Risiko Unternehmensschulden
Dass der Markt für Unternehmensanleihen (also die Verschuldung der Firmenwelt generell) ein neuralgischer Punkt ist, zeigt die Entscheidung der Europäischen Zentralbank, vermehrt solche Papiere zur Stützung aufzukaufen. Bisher galt das allerdings nur für sichere Anleihen, die riskanteren Papiere mit niedrigen Ratings blieben außen vor. Unklar ist vorerst, wie sich in dieser Krise die nach wie vor sehr hohe Verschuldung der Amerikaner – private Haushalte, Unternehmen und Staat stecken alle tief in der Kreide – auswirken wird.
Die Zürcher Ökonomen Stefano Ramelli und Alexander Wagner kamen in einer am Donnerstag publizierten Studie zum Schluss, dass hinter dem Crash am Aktienmarkt zunehmend die Befürchtung der Marktteilnehmer gestanden habe, dass wegen der hohen Schuldenstände „die Covid-19-Krise zu einer breiteren Finanzkrise werden könne“. Dass diese auch auf Staatsanleihen übergreifen könnte, darauf deuten die zuletzt stärker gesunkenen Kurse von Staatspapieren Italiens oder Spaniens hin.

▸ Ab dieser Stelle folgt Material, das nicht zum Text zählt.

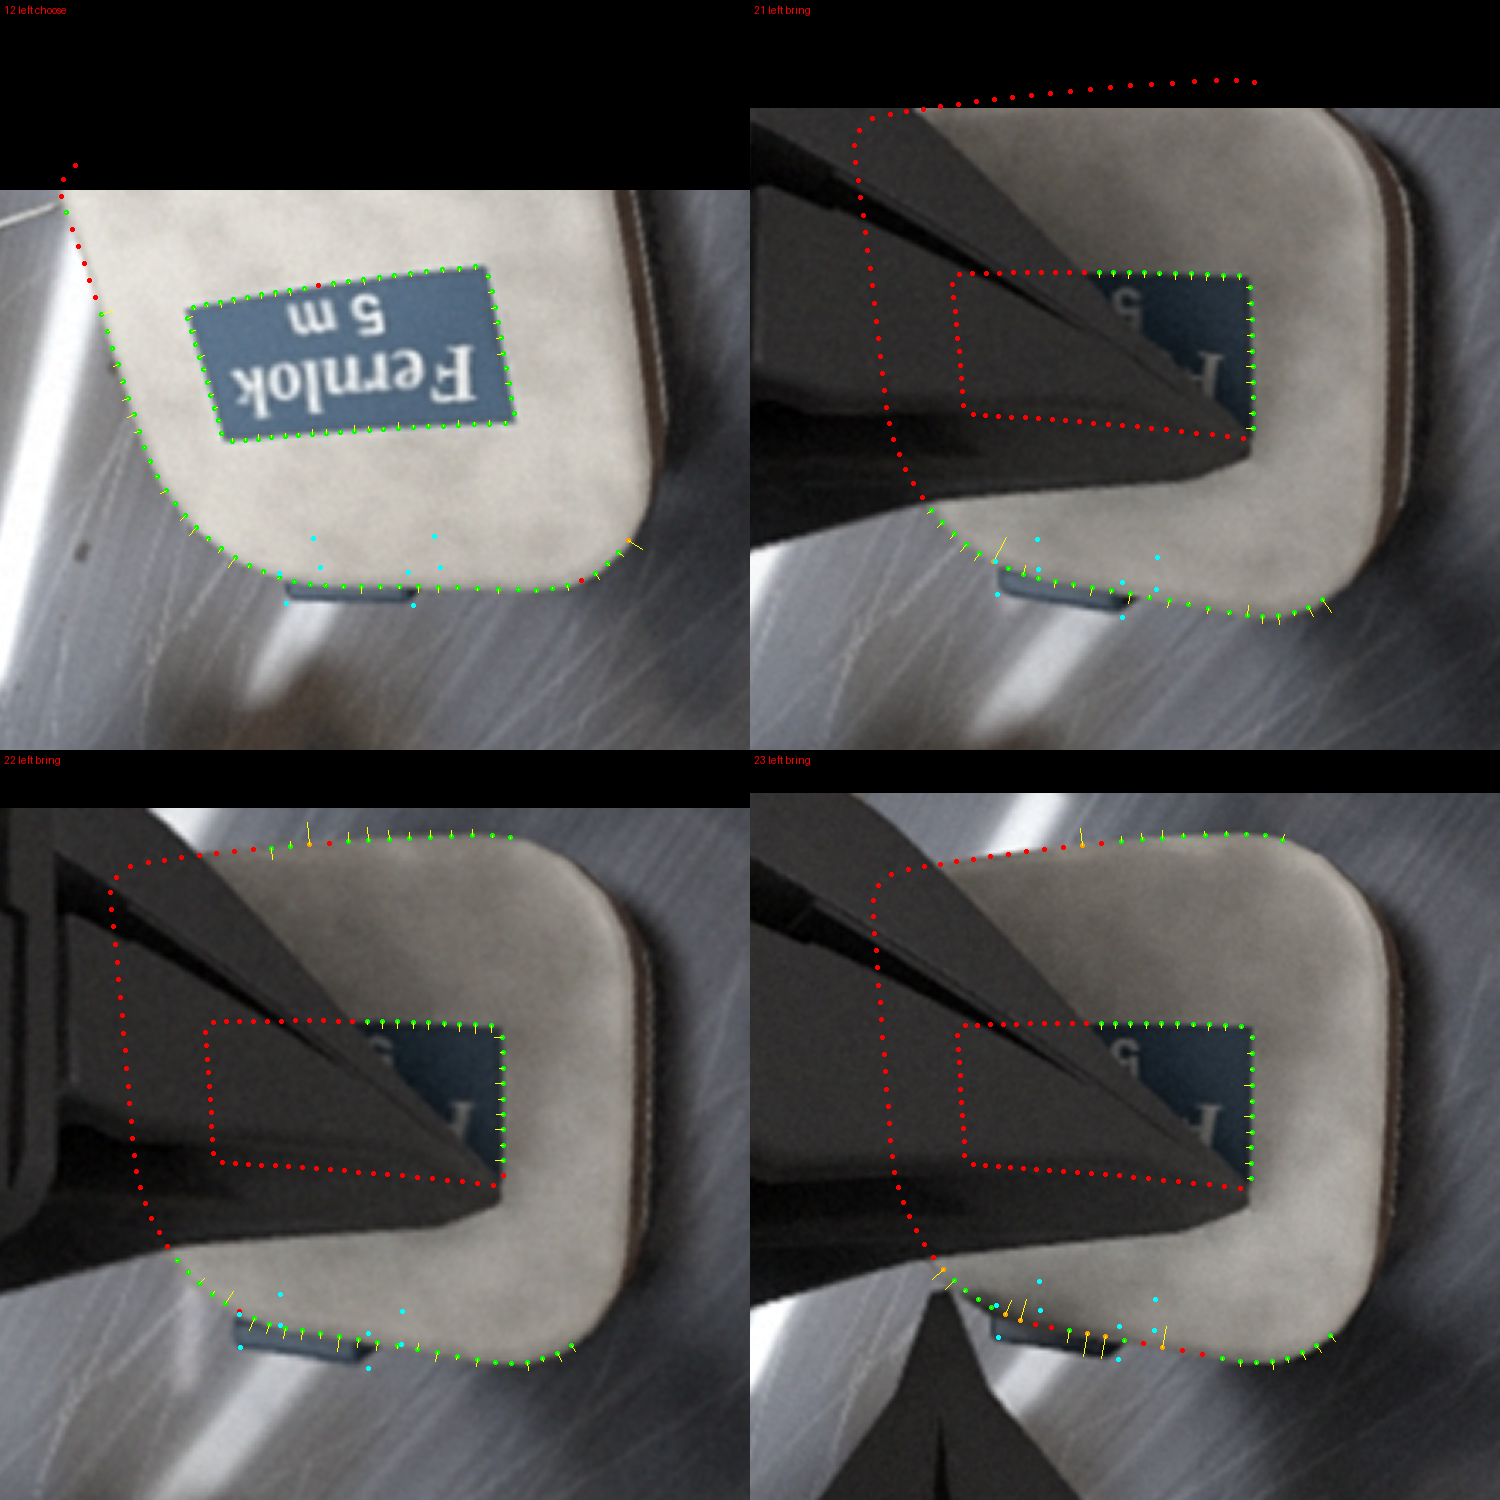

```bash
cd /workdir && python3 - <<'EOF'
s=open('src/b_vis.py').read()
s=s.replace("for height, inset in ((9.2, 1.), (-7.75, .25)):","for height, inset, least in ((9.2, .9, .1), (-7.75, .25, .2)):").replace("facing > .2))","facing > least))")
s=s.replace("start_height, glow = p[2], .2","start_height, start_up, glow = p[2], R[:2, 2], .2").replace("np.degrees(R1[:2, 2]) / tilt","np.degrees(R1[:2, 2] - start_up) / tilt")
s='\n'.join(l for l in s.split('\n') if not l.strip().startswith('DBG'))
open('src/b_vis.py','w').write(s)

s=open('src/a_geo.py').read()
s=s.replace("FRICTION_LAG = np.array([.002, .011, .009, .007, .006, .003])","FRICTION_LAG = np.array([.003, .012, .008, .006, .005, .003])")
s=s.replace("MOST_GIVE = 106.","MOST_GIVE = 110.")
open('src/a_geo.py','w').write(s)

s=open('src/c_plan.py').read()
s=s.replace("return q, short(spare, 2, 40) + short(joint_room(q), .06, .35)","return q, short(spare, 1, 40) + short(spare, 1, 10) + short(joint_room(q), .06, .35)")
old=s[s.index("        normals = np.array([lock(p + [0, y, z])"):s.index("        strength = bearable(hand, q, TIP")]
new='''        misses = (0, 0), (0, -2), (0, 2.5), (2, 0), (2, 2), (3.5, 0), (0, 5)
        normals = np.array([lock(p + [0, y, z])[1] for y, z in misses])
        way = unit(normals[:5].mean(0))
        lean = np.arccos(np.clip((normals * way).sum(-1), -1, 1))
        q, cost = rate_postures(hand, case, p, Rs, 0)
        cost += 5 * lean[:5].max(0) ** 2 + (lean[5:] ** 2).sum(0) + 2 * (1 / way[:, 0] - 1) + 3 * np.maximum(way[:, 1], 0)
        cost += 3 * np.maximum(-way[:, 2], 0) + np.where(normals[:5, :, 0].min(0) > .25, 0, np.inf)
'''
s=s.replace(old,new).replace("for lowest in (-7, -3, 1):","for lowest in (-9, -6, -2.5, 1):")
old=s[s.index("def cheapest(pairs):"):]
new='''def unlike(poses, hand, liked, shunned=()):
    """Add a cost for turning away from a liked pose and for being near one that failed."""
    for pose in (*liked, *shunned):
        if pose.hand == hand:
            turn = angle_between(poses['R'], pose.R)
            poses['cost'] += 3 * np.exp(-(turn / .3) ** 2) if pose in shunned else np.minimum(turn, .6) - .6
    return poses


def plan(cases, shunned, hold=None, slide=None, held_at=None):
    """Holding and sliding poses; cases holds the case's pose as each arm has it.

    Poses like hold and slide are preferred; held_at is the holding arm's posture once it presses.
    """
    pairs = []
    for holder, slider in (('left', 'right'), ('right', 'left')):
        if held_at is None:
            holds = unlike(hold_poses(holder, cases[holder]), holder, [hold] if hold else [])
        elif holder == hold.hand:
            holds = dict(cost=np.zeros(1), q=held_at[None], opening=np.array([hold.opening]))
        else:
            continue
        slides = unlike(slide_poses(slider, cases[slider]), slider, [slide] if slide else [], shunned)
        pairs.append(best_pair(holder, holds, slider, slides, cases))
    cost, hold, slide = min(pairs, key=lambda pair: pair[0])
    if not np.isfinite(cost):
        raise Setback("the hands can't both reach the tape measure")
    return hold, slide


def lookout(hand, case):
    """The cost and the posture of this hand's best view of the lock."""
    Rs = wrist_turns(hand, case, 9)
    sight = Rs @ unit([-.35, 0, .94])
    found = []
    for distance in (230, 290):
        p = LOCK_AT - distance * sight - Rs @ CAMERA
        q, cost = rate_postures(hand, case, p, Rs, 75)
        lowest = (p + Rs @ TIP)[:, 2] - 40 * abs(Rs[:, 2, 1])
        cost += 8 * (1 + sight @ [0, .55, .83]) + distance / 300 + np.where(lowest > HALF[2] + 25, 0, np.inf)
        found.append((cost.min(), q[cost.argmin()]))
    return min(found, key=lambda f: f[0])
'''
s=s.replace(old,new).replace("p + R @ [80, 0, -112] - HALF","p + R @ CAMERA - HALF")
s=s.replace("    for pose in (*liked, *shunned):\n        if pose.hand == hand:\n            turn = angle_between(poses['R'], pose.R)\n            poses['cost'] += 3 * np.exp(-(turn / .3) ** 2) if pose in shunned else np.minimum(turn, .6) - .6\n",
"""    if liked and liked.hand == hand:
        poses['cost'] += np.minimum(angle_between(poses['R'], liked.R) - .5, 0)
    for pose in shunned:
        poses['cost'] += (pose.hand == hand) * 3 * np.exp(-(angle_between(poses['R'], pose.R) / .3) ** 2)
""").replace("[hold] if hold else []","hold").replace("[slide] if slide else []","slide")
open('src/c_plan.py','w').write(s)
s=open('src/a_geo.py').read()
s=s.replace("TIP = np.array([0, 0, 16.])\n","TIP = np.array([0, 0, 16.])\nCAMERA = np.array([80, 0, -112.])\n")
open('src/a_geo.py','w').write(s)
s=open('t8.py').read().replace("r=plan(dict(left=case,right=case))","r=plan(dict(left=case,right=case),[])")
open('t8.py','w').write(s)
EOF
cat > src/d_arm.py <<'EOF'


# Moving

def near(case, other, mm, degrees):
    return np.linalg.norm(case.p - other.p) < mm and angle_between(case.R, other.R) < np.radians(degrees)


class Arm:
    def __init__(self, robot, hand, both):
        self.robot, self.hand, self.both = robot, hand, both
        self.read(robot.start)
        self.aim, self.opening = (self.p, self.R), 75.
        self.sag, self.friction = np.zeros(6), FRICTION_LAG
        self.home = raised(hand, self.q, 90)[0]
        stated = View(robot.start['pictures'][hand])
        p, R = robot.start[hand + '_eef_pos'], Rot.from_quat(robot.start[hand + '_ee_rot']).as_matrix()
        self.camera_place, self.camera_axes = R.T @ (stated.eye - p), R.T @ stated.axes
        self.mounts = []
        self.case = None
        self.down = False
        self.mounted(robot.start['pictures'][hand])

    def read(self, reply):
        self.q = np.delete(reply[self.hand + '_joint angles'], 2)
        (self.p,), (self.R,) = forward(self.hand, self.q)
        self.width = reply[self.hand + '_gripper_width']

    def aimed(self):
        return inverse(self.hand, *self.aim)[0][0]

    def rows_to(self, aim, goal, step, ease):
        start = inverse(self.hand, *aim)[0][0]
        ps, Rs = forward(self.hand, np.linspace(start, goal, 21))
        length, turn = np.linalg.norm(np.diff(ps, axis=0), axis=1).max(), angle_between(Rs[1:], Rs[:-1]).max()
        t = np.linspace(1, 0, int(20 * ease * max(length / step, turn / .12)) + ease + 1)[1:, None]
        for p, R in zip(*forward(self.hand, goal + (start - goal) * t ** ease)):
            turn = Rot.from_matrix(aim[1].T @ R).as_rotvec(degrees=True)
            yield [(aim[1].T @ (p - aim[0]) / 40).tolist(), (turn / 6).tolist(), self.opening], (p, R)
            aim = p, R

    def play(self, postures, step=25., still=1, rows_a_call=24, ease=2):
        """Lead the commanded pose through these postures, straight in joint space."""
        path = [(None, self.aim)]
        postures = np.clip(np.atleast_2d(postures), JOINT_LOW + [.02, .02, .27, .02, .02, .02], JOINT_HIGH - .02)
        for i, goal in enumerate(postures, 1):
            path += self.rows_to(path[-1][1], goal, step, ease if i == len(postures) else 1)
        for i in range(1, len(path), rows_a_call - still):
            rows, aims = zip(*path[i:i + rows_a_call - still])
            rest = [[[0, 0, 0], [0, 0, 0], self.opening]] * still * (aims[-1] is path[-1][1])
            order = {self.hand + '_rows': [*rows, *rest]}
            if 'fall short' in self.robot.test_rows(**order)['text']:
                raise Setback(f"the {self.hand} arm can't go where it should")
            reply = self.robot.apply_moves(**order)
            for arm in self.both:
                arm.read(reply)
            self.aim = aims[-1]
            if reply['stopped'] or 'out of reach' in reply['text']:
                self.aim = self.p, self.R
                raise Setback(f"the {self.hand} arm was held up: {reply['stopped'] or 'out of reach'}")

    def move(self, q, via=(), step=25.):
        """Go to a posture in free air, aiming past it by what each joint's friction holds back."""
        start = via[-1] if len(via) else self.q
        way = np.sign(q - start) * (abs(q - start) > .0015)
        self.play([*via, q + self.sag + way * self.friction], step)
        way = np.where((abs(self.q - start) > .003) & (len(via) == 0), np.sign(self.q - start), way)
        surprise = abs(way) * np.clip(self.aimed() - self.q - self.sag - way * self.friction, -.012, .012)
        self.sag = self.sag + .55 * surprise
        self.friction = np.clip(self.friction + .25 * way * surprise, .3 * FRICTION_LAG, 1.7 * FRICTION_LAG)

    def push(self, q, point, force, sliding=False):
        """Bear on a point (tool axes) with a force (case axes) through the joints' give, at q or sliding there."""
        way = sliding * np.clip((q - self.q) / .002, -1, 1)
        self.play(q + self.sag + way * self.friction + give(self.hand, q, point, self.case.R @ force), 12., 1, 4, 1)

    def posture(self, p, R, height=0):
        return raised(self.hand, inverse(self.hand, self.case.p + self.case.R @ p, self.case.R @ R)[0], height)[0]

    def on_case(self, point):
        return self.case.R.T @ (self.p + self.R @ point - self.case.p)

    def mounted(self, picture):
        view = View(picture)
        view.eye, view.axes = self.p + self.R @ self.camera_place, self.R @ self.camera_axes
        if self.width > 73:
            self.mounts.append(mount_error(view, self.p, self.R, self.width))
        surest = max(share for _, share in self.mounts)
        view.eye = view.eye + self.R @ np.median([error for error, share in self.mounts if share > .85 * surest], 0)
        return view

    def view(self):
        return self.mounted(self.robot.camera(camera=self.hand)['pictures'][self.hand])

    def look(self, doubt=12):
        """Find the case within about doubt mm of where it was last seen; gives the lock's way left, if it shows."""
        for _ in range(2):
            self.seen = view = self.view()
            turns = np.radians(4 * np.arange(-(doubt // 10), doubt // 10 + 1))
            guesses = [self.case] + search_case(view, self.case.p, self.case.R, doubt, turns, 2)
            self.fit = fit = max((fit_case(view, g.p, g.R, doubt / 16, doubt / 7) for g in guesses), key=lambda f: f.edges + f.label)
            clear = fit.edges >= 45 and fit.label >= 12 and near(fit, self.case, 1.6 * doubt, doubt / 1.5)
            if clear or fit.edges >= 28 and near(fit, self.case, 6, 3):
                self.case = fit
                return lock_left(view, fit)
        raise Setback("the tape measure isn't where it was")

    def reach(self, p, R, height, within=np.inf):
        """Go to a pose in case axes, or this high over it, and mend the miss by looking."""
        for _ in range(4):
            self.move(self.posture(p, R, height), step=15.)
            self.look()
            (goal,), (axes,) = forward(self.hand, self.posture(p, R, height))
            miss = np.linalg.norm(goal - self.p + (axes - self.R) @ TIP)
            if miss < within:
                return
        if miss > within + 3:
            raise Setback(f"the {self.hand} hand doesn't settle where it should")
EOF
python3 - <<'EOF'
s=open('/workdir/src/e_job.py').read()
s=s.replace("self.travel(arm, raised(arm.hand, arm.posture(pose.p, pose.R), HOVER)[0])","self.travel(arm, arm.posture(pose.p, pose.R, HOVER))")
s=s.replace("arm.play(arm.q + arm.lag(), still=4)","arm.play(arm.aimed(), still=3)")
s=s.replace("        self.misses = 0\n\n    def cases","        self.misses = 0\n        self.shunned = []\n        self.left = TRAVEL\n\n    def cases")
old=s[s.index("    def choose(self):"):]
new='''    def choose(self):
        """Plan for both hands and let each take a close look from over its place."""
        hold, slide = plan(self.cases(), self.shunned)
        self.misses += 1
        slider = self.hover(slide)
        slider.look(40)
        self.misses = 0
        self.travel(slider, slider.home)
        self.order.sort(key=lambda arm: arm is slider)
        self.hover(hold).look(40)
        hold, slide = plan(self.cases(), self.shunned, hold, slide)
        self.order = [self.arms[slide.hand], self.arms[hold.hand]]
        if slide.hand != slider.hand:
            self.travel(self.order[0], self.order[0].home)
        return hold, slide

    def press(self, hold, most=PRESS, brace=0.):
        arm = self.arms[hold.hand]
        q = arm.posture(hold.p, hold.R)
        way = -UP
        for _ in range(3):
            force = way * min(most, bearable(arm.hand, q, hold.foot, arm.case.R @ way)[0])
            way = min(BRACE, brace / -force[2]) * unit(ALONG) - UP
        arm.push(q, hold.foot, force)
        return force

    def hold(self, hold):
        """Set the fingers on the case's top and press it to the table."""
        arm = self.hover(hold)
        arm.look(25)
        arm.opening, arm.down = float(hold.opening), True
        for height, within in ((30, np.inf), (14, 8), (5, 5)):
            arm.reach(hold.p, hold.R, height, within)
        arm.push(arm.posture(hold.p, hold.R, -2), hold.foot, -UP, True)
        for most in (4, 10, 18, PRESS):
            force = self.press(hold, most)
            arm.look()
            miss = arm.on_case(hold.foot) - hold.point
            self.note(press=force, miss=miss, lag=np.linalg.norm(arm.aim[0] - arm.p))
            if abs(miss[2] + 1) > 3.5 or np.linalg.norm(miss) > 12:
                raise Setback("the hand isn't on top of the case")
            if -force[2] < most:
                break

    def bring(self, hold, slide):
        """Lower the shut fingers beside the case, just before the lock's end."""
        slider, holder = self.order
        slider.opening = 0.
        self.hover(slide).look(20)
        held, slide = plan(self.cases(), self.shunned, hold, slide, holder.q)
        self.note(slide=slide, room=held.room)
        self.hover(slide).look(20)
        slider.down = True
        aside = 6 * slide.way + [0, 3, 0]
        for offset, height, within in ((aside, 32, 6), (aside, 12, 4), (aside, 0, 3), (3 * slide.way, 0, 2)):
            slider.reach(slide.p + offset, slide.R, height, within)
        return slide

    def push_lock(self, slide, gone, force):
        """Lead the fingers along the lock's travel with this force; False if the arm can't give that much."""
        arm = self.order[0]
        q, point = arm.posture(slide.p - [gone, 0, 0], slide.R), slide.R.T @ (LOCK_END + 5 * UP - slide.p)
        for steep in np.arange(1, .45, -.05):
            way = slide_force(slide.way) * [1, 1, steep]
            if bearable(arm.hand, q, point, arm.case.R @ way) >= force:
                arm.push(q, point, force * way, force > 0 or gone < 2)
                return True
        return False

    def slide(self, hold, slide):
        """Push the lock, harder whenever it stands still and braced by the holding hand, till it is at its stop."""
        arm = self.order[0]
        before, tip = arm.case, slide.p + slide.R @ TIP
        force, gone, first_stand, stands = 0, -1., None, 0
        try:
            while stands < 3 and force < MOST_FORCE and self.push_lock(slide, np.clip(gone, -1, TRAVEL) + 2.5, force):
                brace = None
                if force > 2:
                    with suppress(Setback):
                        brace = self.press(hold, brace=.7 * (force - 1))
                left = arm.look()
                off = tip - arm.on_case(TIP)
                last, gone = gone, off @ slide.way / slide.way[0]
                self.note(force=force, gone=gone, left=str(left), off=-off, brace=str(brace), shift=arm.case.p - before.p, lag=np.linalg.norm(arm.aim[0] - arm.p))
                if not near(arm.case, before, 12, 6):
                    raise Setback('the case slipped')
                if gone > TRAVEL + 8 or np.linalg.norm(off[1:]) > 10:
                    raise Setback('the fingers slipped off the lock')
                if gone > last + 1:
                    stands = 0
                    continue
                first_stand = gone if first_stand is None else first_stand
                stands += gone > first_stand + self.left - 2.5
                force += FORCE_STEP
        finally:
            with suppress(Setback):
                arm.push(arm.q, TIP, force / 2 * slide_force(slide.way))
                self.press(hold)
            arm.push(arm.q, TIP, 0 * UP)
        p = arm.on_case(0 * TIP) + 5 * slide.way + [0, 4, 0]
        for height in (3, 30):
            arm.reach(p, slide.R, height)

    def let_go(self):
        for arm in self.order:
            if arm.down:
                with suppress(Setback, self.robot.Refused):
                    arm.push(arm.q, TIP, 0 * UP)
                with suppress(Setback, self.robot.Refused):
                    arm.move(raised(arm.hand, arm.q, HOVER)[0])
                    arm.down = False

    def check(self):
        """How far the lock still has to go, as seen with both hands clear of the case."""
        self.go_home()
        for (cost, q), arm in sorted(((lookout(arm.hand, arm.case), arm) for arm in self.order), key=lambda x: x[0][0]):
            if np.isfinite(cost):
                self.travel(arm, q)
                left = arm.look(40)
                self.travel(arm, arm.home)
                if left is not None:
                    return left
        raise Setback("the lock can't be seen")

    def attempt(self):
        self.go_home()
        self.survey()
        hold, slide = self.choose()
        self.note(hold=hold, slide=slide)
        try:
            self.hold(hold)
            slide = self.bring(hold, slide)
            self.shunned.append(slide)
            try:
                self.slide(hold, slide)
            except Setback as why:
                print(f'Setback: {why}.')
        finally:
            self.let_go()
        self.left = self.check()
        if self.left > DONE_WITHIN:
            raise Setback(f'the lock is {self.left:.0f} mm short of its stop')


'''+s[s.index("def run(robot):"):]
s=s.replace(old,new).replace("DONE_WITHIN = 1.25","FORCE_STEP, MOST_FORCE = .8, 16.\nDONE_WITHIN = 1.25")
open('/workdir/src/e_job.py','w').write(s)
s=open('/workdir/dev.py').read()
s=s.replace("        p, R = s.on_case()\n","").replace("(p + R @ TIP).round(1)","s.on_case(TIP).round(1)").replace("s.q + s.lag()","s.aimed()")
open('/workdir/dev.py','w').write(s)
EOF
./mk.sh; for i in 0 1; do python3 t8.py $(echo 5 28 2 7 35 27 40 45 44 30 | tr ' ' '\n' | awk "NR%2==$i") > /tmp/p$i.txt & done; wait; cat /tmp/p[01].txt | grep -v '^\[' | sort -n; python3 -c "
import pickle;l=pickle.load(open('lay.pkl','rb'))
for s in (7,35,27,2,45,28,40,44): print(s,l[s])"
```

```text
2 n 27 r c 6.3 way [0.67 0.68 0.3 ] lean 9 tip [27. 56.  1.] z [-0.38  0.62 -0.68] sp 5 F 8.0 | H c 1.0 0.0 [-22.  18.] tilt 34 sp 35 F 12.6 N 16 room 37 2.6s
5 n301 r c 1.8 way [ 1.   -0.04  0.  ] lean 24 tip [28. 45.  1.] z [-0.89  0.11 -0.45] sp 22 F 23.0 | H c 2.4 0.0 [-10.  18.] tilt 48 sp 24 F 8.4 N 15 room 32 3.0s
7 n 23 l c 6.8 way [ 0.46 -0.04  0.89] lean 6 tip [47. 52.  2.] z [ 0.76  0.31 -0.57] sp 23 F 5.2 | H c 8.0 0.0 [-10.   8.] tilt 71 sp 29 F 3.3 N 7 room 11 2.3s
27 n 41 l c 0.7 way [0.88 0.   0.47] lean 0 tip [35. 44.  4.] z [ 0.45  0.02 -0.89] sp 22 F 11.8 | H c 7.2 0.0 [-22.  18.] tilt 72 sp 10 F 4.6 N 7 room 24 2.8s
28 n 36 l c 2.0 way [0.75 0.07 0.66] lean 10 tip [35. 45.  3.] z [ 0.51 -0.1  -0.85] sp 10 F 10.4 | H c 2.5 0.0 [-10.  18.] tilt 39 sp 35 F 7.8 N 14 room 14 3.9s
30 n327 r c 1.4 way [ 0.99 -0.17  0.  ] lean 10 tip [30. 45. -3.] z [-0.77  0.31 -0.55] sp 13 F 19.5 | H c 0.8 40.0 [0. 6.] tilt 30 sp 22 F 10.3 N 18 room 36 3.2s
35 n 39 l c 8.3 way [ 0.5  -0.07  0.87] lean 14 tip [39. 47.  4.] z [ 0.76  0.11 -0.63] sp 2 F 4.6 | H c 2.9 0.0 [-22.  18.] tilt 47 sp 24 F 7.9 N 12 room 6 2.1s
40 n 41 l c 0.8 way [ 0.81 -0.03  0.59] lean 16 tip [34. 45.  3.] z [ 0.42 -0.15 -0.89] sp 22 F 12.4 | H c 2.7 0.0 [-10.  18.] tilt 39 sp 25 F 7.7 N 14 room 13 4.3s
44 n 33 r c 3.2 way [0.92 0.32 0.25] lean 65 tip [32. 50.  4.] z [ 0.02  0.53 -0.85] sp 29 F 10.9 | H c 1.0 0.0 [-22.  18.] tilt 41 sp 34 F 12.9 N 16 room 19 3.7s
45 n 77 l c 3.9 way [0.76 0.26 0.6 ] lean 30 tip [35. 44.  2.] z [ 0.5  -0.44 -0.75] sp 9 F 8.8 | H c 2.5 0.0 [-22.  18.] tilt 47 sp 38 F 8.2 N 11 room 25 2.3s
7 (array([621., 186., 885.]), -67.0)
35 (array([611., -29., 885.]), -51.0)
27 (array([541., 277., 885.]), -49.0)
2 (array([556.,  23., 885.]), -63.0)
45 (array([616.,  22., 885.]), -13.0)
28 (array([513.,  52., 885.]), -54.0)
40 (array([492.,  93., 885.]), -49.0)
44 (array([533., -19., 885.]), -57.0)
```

Umsatzeinbußen drücken Wachstum
Unklar ist vorerst, wie hart die wirtschaftlichen Folgen der drastischen Maßnahmen gegen die Verbreitung des Virus in Europa sein werden – volkswirtschaftlich wie individuell bei den am meisten betroffenen Klein- und Mittelunternehmen in der Gastronomie, im Tourismus, im Kulturgewerbe, im Einzelhandel.
Die Empfehlung von Regierung und Ökonomen, den „sozialen Konsum“ – Ausgehen, Reisen, Einkaufsbummel – maximal einzuschränken, wird dort deutliche Spuren hinterlassen.
Die Umsatzeinbußen in diesen Bereichen könnten nach einer Berechnung der Commerzbank das Bruttoinlandsprodukt um anderthalb Prozent drücken, wenn sie über drei Monate hinweg bei 30 Prozent lägen. Die Maßnahmen sind somit darauf angelegt, dass das Corona-Problem tatsächlich sehr temporär sein wird – und sich im Frühsommer die Lage klärt. Sonst wird es deutlich teurer.
Bis dahin – wenn es so kommt – ist das Starren in schwarze Löcher unvermeidlich. Immerhin gibt es eine Lehre aus der Finanzkrise nach 2007: Furcht und Panik waren auch damals angesichts der Unsicherheiten und Ängste groß, es wurde viel Geld verloren, es musste viel Geld in die Märkte geschwemmt werden. Doch die ärgsten Befürchtungen erfüllten sich nicht.
Danach begann die lange Wachstumsphase, die nun abrupt endet. Ohne diese aber hätte die aktuelle Krise möglicherweise schlimmere Folgen.